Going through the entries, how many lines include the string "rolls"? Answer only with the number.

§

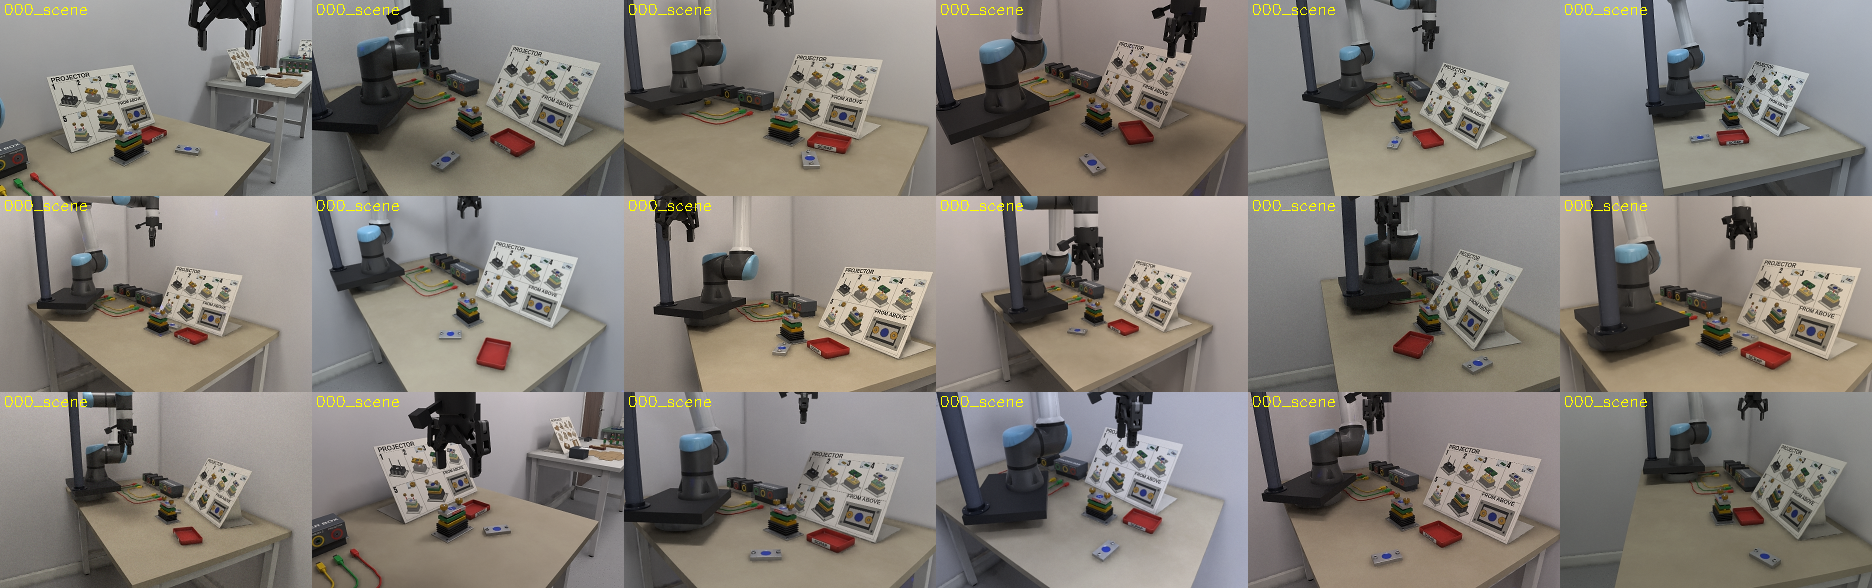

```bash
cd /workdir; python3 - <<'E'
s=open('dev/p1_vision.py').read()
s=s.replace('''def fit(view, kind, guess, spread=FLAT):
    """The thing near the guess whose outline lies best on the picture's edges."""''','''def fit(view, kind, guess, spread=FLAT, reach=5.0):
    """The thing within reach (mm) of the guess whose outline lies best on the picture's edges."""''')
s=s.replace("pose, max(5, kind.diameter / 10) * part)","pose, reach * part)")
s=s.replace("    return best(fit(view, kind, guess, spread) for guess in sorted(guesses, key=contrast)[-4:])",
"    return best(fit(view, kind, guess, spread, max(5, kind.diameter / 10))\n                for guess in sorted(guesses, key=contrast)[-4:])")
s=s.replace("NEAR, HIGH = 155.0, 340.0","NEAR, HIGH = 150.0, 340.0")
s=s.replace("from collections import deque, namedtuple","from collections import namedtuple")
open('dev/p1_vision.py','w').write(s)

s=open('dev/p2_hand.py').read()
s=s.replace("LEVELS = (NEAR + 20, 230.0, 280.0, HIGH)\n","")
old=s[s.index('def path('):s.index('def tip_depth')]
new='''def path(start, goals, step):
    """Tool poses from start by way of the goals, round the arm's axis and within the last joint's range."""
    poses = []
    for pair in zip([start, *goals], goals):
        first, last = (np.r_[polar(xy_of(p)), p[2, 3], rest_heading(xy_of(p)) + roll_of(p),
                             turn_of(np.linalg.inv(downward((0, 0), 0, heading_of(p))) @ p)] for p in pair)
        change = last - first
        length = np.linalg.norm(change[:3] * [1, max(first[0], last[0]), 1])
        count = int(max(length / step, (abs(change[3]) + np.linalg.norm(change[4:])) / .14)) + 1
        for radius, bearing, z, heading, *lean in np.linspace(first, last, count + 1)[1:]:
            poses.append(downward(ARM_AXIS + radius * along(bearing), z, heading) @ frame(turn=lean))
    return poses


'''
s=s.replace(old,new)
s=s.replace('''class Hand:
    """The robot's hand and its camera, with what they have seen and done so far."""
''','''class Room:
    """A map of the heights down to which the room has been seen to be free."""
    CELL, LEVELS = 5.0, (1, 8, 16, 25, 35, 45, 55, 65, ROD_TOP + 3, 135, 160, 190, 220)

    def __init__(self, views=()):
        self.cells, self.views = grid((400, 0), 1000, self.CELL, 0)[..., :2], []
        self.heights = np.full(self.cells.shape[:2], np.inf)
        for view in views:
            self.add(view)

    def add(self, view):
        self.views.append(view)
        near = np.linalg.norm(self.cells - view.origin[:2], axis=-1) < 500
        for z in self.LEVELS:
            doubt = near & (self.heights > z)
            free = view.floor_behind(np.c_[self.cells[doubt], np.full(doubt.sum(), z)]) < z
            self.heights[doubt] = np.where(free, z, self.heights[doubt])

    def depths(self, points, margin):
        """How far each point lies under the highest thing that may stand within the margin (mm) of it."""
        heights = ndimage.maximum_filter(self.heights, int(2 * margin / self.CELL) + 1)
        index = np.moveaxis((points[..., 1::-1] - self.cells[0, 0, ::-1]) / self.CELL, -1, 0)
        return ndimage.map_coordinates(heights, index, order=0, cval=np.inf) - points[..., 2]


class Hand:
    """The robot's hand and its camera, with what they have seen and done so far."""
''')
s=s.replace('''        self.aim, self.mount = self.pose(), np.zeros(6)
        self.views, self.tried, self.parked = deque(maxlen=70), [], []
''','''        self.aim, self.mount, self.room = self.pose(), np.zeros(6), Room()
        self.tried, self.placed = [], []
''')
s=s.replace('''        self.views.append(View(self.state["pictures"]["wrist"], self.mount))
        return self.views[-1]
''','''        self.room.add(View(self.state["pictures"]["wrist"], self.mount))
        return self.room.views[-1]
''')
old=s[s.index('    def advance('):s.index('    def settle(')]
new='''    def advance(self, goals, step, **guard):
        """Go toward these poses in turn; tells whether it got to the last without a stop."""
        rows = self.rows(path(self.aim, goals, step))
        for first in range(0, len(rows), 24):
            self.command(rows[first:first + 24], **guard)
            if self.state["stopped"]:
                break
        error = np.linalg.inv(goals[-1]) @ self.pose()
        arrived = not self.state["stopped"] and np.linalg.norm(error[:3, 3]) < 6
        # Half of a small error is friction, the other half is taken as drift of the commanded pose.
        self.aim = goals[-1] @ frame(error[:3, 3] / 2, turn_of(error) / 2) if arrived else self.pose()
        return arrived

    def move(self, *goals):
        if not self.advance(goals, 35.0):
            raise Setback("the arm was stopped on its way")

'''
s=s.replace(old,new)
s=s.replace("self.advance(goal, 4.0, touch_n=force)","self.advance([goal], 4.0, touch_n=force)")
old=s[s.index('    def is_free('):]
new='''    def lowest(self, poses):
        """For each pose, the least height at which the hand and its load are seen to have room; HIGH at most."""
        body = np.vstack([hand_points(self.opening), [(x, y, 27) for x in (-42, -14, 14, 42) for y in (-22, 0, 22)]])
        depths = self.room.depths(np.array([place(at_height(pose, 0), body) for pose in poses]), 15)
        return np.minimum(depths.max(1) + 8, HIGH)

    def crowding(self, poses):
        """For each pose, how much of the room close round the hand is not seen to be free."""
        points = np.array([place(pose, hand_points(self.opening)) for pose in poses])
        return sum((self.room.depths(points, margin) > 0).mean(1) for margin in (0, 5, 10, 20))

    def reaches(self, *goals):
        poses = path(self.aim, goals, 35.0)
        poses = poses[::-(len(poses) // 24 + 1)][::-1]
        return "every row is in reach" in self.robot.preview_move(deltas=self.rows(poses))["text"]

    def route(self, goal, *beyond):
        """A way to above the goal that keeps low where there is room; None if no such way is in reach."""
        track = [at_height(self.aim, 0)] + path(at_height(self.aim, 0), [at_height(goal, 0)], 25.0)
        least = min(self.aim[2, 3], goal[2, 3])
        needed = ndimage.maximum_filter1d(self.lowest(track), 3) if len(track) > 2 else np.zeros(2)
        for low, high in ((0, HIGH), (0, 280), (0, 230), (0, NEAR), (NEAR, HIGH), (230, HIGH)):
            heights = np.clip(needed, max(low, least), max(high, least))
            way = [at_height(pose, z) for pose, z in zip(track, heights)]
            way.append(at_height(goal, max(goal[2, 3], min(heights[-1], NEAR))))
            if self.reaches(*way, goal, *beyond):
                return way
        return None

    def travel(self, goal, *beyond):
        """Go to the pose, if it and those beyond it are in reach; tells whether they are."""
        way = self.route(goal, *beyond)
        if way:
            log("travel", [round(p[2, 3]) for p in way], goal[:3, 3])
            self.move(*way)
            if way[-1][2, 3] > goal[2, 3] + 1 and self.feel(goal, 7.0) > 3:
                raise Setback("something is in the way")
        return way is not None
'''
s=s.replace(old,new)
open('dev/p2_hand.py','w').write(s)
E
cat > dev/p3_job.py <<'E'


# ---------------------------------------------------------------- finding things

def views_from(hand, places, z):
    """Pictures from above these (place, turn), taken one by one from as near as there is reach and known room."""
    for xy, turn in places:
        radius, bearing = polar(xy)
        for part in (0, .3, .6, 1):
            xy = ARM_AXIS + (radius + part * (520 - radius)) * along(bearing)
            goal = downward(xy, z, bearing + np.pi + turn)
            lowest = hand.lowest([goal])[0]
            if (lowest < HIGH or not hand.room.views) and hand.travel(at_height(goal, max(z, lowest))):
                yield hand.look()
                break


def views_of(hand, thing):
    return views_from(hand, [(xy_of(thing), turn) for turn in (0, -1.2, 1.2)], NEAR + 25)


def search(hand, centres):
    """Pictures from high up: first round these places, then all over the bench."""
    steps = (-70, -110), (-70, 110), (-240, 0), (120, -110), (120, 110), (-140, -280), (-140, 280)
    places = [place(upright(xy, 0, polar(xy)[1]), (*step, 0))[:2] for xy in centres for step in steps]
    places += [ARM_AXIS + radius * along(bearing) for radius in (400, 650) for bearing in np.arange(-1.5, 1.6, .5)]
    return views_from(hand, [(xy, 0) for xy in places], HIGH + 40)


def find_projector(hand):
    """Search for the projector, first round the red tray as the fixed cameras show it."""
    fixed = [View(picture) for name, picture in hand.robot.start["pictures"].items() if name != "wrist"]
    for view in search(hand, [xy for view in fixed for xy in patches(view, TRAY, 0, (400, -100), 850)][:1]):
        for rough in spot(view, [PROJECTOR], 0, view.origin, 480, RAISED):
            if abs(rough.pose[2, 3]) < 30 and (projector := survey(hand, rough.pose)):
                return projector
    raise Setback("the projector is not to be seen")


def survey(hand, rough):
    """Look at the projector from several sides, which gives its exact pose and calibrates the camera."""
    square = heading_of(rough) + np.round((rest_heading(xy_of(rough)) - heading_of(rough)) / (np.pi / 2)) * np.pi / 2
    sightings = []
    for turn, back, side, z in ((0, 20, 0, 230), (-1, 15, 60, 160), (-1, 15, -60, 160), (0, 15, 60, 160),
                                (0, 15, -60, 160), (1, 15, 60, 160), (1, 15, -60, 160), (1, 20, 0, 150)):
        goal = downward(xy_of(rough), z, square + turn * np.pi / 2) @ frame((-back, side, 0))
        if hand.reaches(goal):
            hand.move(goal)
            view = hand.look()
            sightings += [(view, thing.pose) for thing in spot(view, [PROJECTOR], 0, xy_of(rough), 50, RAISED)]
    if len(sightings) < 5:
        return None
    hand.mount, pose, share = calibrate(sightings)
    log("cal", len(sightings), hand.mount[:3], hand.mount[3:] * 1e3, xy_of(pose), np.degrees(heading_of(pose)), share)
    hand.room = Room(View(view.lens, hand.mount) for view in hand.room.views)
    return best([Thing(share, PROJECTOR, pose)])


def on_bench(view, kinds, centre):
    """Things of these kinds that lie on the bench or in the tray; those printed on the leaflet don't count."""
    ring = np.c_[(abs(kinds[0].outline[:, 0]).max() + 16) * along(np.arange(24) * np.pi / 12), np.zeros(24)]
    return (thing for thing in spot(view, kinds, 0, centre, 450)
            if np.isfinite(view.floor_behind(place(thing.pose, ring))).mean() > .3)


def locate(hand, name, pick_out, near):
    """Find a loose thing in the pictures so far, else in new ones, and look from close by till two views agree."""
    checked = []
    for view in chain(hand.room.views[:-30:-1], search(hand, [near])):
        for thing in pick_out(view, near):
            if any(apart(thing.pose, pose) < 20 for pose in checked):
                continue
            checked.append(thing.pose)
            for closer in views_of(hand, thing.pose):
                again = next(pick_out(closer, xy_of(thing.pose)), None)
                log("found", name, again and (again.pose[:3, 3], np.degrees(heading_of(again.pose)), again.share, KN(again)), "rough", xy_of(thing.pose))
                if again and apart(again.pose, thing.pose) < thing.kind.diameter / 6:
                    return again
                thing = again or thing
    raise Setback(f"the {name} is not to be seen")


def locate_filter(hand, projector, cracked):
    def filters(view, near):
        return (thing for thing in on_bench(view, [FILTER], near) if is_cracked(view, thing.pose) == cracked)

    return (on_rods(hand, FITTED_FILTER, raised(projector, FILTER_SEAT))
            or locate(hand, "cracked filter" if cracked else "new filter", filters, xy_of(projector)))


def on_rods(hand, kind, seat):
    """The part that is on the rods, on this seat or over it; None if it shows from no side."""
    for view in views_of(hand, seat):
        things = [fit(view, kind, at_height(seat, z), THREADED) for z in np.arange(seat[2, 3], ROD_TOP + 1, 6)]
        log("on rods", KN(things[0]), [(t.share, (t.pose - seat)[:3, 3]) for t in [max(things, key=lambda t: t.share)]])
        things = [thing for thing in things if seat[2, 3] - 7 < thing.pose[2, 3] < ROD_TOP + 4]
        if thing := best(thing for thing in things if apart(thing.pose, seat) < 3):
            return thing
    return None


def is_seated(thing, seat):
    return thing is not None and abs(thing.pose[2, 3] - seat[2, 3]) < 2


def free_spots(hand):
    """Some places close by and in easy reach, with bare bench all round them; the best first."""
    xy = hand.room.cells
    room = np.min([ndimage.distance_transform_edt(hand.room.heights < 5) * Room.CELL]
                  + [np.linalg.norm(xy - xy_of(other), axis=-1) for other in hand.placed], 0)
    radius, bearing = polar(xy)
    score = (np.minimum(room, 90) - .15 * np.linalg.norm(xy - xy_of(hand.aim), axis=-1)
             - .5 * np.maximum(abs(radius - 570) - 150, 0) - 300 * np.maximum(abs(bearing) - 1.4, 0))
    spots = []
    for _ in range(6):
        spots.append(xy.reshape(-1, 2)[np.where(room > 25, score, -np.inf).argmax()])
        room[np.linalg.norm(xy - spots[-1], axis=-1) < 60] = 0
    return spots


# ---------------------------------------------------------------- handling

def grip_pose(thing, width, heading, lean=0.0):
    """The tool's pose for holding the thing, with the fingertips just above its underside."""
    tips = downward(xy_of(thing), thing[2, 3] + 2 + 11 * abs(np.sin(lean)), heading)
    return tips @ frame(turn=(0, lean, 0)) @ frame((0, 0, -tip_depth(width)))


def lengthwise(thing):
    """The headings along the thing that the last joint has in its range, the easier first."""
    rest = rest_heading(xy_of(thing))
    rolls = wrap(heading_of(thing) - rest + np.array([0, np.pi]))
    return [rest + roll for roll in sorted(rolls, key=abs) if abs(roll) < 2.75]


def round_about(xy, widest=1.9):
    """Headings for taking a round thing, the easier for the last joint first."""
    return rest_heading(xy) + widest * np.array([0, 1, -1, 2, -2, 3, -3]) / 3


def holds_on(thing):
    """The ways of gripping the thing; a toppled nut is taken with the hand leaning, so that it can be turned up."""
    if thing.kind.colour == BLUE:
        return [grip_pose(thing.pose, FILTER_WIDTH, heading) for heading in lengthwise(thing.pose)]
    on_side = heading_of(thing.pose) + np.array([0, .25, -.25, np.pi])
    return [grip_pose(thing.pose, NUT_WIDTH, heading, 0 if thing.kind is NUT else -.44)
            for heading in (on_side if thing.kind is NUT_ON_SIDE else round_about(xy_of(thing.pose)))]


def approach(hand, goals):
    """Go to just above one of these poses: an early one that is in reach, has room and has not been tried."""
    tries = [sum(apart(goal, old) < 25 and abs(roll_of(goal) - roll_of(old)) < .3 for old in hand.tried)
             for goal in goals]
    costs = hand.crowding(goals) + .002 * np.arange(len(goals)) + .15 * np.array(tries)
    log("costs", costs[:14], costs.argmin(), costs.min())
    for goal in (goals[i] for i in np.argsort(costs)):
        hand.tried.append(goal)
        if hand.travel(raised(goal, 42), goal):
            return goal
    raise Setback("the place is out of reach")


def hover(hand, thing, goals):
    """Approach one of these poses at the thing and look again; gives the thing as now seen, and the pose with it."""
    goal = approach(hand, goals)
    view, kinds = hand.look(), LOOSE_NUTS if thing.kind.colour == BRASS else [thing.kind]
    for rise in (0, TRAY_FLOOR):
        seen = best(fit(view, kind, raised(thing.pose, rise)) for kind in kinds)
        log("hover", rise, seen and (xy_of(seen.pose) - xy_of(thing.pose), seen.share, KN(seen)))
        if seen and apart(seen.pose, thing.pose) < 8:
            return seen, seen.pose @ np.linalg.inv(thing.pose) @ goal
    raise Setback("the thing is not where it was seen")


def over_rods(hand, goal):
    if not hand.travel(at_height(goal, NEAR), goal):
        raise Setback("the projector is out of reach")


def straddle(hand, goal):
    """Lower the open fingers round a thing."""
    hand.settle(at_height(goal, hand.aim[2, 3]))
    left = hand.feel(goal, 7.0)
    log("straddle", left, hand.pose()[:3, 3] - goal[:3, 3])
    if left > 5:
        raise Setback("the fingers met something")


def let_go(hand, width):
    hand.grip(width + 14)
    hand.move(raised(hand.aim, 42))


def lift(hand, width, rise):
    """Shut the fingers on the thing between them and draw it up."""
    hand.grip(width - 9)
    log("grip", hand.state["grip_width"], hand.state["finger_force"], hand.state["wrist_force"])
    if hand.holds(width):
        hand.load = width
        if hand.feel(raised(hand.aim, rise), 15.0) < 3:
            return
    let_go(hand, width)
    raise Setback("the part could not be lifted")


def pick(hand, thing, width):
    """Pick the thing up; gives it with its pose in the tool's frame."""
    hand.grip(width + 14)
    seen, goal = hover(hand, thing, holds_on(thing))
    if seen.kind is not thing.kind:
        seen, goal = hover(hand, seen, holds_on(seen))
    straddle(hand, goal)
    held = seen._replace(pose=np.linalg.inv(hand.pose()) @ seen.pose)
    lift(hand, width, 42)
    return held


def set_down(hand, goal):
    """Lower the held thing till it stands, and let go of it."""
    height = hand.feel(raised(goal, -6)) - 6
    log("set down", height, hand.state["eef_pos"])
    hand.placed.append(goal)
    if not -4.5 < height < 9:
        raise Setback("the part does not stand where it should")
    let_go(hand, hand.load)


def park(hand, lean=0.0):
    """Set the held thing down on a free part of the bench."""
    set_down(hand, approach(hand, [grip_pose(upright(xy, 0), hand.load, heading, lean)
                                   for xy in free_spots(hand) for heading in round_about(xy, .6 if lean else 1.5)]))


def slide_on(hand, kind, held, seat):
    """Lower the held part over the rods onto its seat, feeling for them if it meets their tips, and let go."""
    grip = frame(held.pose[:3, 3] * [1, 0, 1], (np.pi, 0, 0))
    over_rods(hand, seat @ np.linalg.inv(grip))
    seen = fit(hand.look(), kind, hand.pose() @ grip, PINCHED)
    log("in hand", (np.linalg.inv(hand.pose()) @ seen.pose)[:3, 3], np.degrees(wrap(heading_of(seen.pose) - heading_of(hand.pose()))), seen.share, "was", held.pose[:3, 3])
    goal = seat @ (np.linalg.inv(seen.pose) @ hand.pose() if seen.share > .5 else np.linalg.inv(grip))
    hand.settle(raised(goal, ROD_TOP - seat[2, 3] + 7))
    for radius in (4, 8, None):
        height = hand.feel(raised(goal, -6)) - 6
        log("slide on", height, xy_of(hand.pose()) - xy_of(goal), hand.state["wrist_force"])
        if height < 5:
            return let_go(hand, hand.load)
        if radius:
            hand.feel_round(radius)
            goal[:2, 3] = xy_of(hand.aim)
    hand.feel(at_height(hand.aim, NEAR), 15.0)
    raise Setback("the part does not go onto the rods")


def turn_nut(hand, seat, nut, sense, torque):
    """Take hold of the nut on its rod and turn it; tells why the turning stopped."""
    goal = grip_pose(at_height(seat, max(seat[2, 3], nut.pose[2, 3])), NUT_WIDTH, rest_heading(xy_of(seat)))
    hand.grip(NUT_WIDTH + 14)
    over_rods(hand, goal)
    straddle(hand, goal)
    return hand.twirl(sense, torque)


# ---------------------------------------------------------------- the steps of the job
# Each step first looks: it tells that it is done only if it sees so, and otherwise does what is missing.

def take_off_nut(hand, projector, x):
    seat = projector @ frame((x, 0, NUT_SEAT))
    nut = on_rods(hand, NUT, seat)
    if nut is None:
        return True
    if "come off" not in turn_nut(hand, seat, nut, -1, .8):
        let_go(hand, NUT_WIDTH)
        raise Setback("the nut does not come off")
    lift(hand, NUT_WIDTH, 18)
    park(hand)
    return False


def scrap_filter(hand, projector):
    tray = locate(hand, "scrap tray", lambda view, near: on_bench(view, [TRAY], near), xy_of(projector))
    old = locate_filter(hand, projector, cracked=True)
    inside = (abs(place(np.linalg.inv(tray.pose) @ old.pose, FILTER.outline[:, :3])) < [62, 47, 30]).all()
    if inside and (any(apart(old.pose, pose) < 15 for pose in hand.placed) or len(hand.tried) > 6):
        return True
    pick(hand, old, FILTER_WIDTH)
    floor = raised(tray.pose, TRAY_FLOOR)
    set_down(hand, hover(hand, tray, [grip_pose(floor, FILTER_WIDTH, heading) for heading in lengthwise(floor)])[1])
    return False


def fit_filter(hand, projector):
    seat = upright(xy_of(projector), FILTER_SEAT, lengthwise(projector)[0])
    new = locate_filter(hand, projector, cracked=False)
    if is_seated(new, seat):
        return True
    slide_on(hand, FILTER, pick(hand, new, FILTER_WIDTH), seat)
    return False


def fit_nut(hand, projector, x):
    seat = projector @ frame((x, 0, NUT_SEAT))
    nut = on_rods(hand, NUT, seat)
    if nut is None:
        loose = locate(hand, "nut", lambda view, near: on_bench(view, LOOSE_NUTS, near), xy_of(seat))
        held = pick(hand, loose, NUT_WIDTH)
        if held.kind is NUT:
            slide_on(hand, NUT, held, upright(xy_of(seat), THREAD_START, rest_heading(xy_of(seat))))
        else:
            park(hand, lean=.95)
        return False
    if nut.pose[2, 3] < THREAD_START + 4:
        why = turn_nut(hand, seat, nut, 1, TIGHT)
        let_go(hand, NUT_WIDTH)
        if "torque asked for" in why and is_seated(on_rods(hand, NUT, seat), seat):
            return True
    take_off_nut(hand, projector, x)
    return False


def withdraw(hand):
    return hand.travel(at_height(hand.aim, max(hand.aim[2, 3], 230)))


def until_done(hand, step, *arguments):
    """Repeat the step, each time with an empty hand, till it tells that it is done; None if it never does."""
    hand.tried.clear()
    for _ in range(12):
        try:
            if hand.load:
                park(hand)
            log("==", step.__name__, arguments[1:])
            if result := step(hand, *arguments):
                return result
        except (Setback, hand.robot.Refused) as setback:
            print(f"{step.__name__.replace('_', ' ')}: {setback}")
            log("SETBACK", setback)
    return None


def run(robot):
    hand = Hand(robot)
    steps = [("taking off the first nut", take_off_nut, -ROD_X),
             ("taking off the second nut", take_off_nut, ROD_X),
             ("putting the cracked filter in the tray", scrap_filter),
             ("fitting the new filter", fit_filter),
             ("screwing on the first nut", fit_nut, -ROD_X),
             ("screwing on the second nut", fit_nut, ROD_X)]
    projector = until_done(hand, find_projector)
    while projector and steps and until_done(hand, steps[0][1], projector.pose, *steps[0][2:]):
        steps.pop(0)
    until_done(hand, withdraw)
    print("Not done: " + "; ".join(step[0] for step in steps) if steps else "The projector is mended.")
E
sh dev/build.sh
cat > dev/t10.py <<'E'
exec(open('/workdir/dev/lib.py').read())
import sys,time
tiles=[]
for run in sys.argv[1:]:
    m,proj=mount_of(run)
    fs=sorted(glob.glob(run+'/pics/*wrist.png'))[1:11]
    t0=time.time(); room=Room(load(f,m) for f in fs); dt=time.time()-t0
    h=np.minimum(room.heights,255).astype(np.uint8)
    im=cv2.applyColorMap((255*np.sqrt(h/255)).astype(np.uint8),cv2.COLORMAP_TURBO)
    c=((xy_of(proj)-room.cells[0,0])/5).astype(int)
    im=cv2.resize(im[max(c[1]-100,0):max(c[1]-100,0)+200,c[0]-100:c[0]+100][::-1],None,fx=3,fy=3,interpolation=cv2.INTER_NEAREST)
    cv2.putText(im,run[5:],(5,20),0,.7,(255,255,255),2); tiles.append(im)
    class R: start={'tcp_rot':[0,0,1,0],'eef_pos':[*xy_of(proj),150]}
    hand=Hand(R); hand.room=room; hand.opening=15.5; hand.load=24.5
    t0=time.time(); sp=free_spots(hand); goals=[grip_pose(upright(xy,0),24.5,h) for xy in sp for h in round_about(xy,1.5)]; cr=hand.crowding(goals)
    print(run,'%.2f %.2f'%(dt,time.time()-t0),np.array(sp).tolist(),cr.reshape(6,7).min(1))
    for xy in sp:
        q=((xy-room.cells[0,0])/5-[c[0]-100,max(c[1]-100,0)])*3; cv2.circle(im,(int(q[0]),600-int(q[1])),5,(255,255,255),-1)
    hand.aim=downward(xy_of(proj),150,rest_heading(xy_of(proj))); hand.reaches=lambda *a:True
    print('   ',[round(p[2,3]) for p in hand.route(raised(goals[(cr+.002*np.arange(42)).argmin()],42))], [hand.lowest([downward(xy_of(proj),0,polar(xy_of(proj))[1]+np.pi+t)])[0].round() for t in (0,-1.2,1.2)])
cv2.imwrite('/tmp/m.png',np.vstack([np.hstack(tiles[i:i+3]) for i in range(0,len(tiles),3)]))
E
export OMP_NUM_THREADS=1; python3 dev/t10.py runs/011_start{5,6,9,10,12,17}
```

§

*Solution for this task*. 2